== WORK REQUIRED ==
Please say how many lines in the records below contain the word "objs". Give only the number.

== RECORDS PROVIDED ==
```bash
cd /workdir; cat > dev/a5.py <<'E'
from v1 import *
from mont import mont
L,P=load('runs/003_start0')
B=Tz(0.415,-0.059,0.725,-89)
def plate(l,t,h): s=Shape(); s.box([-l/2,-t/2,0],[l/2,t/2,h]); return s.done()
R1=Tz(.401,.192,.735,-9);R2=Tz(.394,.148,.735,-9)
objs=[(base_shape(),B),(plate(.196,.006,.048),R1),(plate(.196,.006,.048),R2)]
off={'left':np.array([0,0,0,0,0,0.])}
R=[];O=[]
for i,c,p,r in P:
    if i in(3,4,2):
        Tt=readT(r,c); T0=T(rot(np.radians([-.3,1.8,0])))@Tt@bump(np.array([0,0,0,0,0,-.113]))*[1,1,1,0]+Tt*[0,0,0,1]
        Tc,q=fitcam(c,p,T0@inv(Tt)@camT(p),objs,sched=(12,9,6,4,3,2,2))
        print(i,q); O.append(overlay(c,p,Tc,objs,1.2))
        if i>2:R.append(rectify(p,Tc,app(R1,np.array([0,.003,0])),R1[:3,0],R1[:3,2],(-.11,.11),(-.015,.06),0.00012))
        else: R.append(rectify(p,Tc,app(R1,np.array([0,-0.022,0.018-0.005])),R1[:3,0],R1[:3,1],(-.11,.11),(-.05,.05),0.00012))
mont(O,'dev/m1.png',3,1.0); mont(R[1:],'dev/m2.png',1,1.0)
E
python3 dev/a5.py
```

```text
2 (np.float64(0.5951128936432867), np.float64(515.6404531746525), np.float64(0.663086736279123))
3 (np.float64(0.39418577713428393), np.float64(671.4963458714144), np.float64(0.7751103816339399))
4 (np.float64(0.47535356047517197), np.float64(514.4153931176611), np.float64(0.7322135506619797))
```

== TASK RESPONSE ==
3